We live in fear when we live in expectations and responsibilities. Are we good enough to measure up? The answer is always, “no, we are not good enough.” That kind of living also negates trusting God.

On Forgiveness (page 224 – 227)

“Forgiveness is not about forgetting. It is about letting go of another person’s throat.”

“Forgiveness is first for you, the forgiver…to release you from something that will eat you alive; that will destroy your joy and your ability to love full and openly.” Why do we think that those who hurt us cares about the pain and torment we have gone through? If anything, it feeds the evil within them to know how they continue to hurt us.

“Forgiveness does not create a relationship. Unless people speak the truth about what they have done and change their mind and behavior, a relationship of trust is not possible.” Forgiving someone releases them from judgment, but without true change there can be no relationship.
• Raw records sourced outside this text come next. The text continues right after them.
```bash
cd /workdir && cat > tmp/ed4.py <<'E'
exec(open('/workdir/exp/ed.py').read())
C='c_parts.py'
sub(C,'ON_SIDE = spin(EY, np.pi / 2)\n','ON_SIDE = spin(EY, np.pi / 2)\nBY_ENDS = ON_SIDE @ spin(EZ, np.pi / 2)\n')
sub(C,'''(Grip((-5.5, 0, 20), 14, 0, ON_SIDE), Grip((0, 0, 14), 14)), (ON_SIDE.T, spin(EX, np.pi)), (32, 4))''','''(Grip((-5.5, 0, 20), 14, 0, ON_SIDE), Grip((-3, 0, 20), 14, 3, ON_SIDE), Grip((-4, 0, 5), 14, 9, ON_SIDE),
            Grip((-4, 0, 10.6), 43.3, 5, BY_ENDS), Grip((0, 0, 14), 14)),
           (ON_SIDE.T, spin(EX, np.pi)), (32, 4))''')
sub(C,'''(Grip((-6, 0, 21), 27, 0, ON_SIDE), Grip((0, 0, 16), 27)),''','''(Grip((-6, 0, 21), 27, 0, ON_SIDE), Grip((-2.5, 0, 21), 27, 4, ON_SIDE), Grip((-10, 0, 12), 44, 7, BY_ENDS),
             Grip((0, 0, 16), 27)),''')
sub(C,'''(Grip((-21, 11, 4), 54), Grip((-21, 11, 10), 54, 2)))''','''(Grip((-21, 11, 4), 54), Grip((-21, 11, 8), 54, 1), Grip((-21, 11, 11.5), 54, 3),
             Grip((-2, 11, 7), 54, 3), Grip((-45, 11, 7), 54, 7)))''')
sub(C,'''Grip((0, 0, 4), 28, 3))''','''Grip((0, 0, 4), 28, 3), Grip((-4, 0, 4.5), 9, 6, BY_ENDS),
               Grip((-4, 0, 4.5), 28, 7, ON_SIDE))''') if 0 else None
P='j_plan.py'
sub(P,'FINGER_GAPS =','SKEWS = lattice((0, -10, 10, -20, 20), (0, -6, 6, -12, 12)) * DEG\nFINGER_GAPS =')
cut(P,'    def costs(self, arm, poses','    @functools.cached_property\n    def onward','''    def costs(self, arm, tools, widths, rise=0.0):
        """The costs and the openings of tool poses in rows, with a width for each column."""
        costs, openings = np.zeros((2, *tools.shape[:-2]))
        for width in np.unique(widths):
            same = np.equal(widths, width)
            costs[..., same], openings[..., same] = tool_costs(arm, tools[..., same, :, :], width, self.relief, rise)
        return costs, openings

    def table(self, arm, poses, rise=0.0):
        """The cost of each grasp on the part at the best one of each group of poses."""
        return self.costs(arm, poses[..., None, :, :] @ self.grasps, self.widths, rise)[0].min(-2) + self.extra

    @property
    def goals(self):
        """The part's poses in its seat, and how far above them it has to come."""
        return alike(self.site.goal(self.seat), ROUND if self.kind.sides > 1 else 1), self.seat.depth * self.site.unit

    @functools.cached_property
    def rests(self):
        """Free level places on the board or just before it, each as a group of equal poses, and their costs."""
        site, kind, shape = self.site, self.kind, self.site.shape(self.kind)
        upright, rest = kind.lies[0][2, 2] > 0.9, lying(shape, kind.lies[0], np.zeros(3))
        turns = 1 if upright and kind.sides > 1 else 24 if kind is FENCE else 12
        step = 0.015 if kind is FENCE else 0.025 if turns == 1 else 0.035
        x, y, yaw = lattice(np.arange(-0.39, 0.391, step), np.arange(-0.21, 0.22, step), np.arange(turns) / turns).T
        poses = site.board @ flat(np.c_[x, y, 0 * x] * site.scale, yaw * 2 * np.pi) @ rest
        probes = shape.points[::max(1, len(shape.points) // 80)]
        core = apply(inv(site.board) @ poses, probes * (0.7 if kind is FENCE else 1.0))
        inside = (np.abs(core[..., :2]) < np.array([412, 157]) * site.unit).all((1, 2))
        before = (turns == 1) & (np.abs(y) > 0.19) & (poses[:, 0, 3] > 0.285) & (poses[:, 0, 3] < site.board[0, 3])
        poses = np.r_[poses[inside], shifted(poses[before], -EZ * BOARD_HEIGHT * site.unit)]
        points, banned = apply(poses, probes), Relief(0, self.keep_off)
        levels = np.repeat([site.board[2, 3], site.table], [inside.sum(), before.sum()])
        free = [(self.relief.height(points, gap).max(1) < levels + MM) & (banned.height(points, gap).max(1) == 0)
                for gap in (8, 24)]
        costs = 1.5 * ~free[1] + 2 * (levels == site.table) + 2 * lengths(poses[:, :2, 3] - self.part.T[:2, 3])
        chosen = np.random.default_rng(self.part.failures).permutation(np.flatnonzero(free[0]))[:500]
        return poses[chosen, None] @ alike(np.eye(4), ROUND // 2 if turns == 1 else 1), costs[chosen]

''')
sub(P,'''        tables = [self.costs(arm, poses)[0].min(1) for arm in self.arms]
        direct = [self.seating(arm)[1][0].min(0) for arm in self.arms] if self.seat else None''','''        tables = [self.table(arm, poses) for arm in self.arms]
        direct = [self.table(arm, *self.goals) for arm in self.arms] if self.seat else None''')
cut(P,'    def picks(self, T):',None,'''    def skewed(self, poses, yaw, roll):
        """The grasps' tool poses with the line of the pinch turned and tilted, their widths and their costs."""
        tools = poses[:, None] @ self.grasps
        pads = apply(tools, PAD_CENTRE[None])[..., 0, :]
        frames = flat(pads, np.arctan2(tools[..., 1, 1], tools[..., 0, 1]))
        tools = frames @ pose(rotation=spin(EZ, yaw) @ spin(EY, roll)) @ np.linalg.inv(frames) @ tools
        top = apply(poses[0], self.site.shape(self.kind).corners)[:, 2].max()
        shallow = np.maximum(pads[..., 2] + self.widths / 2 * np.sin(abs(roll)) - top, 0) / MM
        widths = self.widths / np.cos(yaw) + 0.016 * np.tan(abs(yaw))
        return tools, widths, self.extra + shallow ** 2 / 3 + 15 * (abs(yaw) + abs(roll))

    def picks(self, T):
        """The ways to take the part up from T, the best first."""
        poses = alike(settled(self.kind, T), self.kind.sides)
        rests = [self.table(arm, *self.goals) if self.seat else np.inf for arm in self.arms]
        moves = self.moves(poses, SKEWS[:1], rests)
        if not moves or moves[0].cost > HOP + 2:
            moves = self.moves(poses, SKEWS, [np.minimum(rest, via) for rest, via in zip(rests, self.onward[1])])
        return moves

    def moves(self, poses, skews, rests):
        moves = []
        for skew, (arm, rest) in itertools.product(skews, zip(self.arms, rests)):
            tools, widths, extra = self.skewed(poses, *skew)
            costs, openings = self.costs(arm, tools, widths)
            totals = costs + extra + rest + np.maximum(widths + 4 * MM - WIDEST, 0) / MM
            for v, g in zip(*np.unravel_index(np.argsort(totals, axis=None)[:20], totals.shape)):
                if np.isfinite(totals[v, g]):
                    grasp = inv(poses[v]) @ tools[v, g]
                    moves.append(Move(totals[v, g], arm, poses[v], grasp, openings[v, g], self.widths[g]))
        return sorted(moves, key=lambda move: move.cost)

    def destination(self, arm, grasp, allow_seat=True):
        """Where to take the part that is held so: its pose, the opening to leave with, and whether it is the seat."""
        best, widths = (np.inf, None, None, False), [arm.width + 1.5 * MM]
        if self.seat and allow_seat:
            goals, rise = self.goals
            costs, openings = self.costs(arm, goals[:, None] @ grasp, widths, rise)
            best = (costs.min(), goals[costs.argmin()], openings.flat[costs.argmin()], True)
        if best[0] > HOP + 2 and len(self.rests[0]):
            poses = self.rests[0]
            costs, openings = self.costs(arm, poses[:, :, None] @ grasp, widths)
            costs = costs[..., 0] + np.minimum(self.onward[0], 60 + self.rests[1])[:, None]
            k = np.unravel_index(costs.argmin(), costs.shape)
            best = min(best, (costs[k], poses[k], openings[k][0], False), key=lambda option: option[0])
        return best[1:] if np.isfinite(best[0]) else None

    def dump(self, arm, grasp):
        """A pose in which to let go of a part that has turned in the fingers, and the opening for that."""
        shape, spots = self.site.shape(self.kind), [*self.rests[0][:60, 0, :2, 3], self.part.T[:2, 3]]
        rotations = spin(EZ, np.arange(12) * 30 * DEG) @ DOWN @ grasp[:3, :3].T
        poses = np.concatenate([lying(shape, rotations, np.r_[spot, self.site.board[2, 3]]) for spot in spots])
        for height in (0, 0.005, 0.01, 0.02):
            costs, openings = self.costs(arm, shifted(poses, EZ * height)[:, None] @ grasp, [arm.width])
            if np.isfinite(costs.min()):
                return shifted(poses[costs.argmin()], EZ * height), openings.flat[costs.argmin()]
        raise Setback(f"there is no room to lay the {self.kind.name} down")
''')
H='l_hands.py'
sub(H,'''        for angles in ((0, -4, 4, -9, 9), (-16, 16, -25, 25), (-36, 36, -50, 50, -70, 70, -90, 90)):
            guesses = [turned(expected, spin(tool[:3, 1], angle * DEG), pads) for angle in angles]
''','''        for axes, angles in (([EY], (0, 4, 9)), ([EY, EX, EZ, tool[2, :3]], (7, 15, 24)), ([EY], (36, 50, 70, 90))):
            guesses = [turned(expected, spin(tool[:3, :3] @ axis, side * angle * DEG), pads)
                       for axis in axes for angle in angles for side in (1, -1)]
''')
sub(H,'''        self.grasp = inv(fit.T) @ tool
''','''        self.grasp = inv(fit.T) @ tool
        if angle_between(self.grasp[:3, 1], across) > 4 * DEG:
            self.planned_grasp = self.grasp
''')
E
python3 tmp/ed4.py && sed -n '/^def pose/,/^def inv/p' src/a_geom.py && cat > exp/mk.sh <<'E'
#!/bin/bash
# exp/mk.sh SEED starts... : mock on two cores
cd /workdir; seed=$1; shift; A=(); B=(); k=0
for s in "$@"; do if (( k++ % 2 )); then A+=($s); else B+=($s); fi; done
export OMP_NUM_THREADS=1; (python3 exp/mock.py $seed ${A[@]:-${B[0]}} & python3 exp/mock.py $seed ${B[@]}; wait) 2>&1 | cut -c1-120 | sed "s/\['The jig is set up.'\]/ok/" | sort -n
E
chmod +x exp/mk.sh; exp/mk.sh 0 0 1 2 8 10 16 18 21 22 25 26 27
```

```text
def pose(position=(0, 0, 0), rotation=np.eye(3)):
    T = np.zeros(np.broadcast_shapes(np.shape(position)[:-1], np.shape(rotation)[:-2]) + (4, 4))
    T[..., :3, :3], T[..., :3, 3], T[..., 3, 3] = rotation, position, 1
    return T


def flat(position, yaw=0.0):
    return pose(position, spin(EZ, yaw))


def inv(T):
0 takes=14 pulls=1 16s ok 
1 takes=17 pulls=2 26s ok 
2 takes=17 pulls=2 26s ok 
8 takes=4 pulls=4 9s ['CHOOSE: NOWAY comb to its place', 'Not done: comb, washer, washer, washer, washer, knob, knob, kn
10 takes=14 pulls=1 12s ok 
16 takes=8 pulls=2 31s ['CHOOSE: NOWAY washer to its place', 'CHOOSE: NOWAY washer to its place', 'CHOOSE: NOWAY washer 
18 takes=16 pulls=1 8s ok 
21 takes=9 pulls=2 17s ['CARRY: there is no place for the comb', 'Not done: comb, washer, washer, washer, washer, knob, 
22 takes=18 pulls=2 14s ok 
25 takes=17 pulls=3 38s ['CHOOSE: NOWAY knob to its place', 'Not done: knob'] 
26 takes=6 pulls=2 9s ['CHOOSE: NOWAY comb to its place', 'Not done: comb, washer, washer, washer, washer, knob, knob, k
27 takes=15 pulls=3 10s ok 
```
Forgiveness does not mean we have to pretend their hurtful behavior never happened. Eventually we can love them in spite of it. Reconciliation can only happen when they acknowledge the truth, confess and change their behavior. Then you will find because you have already forgiven them there can be a miracle of reconciliation in your heart based on trust. (I would call this the graduate school level of forgiveness.)

How about feeling angry? Can you still be angry after having forgiven them? Certainly you can. What the person did was wrong and hurt people, maybe many people. Anger is the right response to an action that is so wrong. Not letting the anger prevent us from forgiving is the key, however. That is when you remove your hands from around their neck.